O exercício dessas opções deve se dar na fase interna da licitação, quando a Administração definirá, de acordo com suas necessidades e com o interesse público subjacente, o objeto a ser licitado, sua especificação, quantidade, qualidade, prazo de execução ou de fornecimento, etc. Definirá também quais exigências serão opostas aos pretensos concorrentes, para que assim se minimizem os riscos de contratar com licitantes incapazes de concretizar o objeto, e se assegure a seleção da proposta mais vantajosa para a Administração dentre aquelas formuladas por concorrentes aptos a contratar com o Poder Público o objeto licitado.
Nesse momento, a atividade do administrador deve ser instruída pelos princípios da razoabilidade, da proporcionalidade e da rejeição ao excesso de formalismo, além de outros igualmente relevantes; tudo dentro da pauta da Lei, mas sempre objetivo de ampliar ao máximo o espectro de concorrentes capazes de contratar com a Administração.
O Tribunal da Cidadania, STJ, segue esta linha, vejamos:
MANDADO DE SEGURANÇA. ADMINISTRATIVO. LICITAÇÃO. PROPOSTA TÉCNICA. INABILITAÇÃO. ARGÜIÇÃO DE FALTA DE ASSINATURA NO LOCAL PREDETERMINADO. ATO ILEGAL. EXCESSO DE FORMALISMO. PRINCÍPIO DA RAZOABILIDADE.
1. A interpretação dos termos do Edital não pode conduzir a atos que acabem por malferir a própria finalidade do procedimento licitatório, restringindo o número de concorrentes e prejudicando a escolha da melhor proposta.
2. O ato coator foi desproporcional e desarrazoado, mormente tendo em conta que não houve falta de assinatura, pura e simples, mas assinaturas e rubricas fora do local preestabelecido, o que não é suficiente para invalidar a proposta, evidenciando claro excesso de formalismo. Precedentes.
3. Segurança concedida.
(MS 5.869/DF, Rel. Ministra LAURITA VAZ, PRIMEIRA SEÇÃO, julgado em 11.09.2002, DJ 07.10.2002 p. 163) (grifos nossos)
ADMINISTRATIVO. LICITAÇÃO. HABILITAÇÃO. EXIGÊNCIA EXCESSIVA.

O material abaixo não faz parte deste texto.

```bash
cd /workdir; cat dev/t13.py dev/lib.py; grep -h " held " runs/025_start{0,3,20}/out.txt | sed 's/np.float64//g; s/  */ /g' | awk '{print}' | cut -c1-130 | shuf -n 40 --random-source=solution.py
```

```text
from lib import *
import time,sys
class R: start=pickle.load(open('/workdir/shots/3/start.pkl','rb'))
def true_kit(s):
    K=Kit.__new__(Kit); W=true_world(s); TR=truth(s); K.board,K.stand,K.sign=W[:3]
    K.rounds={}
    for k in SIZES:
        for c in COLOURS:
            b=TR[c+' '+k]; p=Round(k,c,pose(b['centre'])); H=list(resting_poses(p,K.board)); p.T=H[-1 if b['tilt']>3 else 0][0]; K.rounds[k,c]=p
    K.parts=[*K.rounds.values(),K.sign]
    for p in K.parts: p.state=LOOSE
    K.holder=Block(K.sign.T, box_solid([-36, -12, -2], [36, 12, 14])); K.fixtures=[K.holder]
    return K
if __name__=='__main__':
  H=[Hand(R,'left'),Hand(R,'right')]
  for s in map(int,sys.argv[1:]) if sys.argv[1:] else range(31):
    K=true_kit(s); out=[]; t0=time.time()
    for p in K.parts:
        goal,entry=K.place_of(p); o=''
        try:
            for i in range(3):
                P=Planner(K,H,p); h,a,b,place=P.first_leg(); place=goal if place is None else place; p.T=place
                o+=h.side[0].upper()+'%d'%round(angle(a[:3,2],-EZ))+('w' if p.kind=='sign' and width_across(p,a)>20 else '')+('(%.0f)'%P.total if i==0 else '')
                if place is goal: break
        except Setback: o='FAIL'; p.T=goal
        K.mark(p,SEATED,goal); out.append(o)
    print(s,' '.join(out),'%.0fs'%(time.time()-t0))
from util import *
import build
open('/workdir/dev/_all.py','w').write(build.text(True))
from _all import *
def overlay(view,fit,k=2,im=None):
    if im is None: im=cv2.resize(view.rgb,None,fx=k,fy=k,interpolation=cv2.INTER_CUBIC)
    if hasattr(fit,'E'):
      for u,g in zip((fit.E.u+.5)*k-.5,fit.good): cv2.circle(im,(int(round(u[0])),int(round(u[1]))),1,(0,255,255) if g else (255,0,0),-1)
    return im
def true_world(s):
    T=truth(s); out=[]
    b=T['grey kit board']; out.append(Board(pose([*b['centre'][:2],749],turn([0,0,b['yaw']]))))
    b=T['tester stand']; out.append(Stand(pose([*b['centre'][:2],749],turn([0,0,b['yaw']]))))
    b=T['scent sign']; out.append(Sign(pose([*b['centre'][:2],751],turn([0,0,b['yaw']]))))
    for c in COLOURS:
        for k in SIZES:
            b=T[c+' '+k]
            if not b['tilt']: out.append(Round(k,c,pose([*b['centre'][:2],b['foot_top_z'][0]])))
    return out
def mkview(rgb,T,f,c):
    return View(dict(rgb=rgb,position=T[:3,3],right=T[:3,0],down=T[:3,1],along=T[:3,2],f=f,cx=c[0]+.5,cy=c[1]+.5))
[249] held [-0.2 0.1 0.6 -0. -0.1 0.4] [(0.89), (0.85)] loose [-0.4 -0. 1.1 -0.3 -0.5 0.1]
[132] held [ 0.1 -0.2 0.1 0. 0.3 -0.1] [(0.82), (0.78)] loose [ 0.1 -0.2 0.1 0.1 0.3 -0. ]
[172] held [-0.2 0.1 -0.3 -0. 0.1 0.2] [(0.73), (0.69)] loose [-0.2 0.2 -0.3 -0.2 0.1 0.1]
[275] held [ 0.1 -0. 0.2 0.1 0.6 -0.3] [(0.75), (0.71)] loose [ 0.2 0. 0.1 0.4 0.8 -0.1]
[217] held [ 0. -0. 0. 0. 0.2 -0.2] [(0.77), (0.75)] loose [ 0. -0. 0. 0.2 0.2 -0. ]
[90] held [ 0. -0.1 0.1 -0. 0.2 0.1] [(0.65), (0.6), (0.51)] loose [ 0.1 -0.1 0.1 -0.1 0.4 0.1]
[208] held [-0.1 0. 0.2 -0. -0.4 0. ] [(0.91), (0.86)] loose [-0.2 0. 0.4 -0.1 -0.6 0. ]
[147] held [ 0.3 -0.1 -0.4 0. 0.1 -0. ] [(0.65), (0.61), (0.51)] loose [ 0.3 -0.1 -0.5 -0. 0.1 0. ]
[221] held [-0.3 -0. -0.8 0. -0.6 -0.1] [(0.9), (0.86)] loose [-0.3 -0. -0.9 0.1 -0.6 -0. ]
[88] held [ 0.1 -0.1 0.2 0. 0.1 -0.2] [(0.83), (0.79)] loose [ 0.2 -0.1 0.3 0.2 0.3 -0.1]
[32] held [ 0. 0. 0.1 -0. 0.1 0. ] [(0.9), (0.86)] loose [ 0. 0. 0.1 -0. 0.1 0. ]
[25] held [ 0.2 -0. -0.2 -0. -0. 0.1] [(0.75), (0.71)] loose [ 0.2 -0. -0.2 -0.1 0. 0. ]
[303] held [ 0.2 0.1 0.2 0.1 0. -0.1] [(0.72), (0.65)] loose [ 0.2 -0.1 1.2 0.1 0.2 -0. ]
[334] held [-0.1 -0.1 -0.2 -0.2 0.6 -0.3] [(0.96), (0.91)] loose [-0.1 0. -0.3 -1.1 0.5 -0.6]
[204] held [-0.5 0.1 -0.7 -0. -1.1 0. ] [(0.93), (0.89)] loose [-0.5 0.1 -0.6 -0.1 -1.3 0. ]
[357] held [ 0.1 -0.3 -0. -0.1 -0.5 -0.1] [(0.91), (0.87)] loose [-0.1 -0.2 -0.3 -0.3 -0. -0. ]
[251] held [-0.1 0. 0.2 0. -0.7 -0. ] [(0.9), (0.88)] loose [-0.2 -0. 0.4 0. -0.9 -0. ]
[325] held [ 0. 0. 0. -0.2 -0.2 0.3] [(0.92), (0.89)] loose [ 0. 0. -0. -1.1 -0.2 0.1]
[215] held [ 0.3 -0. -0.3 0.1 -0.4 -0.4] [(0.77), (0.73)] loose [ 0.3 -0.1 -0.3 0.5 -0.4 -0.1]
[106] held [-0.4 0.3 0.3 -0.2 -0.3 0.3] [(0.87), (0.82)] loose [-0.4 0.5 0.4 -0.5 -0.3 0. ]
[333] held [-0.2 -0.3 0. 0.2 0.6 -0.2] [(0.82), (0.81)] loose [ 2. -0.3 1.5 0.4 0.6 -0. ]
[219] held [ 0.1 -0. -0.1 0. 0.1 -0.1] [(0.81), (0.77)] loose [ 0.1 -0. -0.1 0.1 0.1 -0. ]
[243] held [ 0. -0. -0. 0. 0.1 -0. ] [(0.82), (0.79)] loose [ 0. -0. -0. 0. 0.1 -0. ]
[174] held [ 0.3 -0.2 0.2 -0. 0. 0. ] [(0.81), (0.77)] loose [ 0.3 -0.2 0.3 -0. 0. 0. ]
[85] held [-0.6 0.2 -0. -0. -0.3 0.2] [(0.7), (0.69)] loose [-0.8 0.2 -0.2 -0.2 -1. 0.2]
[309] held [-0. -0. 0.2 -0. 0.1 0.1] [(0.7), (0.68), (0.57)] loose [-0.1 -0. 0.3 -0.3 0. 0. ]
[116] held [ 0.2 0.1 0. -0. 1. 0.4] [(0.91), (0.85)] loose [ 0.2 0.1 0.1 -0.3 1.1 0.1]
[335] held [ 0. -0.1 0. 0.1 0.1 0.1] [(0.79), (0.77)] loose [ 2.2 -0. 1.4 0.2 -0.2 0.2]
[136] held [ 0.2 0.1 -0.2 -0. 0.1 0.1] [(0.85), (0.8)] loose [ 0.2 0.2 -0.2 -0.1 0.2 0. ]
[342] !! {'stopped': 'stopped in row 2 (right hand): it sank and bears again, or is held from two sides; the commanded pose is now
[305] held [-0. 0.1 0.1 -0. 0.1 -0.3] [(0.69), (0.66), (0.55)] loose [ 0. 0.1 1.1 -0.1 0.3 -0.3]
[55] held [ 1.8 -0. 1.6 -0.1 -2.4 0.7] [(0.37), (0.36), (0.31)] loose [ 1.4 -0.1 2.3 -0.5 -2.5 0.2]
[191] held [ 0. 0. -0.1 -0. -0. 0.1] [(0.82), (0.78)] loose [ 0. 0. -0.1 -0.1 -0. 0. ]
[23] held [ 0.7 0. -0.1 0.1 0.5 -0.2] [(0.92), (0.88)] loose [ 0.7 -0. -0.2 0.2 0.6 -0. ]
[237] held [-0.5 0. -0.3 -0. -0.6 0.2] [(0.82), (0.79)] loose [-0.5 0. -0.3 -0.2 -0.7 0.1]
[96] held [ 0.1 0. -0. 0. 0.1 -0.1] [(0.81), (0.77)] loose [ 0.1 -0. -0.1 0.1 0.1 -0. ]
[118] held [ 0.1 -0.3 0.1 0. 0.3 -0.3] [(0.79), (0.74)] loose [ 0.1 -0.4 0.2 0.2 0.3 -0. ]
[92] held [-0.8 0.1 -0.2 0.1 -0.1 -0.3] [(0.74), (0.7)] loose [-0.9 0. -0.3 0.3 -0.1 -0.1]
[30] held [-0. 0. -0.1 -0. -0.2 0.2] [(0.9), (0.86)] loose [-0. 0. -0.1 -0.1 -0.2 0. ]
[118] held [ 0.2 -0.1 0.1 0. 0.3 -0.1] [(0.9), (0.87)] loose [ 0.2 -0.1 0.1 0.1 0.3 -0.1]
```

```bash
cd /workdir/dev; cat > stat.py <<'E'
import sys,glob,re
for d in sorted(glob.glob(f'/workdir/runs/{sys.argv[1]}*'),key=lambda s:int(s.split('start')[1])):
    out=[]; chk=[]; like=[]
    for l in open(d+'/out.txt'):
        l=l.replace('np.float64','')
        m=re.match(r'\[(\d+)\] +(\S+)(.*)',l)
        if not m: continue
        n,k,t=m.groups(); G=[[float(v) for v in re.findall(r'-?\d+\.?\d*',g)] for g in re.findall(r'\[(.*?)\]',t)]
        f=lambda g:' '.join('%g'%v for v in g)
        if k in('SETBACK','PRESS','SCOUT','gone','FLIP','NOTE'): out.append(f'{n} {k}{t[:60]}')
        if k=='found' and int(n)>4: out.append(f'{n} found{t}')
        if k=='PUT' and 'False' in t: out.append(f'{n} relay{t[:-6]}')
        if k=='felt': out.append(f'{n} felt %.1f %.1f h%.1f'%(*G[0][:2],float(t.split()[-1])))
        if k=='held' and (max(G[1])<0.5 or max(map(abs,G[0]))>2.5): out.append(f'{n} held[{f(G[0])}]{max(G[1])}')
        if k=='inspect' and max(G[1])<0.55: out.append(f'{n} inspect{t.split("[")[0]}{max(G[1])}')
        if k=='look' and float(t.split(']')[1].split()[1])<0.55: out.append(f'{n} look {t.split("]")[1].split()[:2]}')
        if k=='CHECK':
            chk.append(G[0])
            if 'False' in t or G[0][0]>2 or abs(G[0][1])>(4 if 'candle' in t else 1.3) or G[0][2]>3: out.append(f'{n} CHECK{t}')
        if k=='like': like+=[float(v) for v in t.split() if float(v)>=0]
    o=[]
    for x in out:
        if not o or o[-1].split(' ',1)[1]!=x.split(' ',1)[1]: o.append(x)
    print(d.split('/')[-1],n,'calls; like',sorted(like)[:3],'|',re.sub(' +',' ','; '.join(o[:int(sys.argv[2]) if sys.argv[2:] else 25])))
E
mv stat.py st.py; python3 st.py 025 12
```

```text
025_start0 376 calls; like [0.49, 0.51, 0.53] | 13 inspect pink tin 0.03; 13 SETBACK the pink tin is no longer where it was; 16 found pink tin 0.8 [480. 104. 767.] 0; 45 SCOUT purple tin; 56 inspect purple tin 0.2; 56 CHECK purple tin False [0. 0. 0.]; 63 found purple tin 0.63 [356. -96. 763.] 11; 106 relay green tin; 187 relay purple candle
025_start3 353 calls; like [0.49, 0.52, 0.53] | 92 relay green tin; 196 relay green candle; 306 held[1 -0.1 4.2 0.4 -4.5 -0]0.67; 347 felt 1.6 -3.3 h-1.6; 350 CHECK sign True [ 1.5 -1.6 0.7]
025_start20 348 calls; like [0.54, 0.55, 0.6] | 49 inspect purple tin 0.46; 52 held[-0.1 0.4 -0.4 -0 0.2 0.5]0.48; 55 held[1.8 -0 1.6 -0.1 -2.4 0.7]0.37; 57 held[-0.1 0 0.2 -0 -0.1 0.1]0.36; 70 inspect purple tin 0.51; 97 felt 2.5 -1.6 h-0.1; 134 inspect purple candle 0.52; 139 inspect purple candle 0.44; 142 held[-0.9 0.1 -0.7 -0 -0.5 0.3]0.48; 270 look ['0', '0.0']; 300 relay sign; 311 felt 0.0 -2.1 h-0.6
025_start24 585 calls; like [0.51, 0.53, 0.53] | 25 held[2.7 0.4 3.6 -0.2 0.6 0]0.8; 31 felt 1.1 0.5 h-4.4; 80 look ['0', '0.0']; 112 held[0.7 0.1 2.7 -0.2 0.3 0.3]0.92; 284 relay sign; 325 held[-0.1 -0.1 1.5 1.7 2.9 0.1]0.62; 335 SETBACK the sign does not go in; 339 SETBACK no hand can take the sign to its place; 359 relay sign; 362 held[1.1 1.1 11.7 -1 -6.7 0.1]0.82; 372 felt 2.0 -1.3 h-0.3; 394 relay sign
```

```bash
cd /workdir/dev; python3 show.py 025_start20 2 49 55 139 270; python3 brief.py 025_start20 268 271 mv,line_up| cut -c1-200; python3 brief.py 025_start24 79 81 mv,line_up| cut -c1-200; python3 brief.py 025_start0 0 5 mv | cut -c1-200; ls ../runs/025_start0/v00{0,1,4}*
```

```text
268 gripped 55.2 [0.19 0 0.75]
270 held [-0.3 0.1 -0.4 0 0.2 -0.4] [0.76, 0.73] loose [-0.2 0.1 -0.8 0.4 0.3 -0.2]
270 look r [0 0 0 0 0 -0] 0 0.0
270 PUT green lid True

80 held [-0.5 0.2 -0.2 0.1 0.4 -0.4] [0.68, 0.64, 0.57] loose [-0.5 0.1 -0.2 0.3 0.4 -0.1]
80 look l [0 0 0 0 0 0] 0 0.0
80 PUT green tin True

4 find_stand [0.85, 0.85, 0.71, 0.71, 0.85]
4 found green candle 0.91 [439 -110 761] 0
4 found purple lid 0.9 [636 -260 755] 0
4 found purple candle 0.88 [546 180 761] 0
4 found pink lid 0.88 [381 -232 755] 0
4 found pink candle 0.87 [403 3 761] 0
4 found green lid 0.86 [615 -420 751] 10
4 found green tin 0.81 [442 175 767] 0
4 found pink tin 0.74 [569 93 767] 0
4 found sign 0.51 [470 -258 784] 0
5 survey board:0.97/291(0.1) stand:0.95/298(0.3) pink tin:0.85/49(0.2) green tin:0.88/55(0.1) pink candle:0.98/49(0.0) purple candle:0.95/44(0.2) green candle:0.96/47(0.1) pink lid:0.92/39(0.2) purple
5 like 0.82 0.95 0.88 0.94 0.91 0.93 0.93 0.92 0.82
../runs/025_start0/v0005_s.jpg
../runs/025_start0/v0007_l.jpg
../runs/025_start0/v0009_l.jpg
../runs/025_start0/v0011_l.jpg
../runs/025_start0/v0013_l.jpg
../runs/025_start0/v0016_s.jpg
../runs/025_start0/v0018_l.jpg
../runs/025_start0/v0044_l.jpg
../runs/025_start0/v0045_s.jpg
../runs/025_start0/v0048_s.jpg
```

1. É excessiva a exigência feita pela administração pública de que, em procedimento licitatório, o balanço da empresa seja assinado pelo sócio-dirigente, quando a sua existência, validade e eficácia não foram desconstituídas, haja vista estar autenticado pelo contador e rubricado pelo referido sócio.
[...]
3. O procedimento licitatório há de ser o mais abrangente possível, a fim de possibilitar o maior número possível de concorrentes, tudo a possibilitar a escolha da proposta mais vantajosa.
4. Não deve ser afastado candidato do certame licitatório, por meros detalhes formais. No particular, o ato administrativo deve ser vinculado ao princípio da razoabilidade, afastando-se de produzir efeitos sem caráter substancial.
5. Segurança concedida.
(MS 5631/DF, Rel. Ministro JOSÉ DELGADO, PRIMEIRA SEÇÃO, julgado em 13.05.1998, DJ 17.08.1998 p. 7) (grifos nossos)
Bem instruída, estão assim, as bases da já sólida jurisprudência pátria, porquê pelo qual não se deve apenar servidores que de tudo fazem para prevalecer a finalidade da licitação, qual seja, a concorrência e a isonomia, fundamentada na perspectiva de ação do poder público, que muito das vezes fica entrevado por falta de ser alavancado em procedimentos demorados, pelo princípio da simplicidade, para alcançar-se a efetividade tão esperada e prestigiada quando os resultados do interesse coletivo são atendidos. E, que só podem ser feitos pelo caminho da discricionariedade de agentes intrépidos e sagazes, que por um enfoque distorcido acabam sendo vítimas de ações de improbidade infundadas.
Rogério Wanderley Guasti, Advogado do Siqueira Castro – Advogados, Mestre em Direito e Economia pela UGF/Rio, MBA em Direito Tributário pela FGV/Rio, Professor da Faculdade Nacional.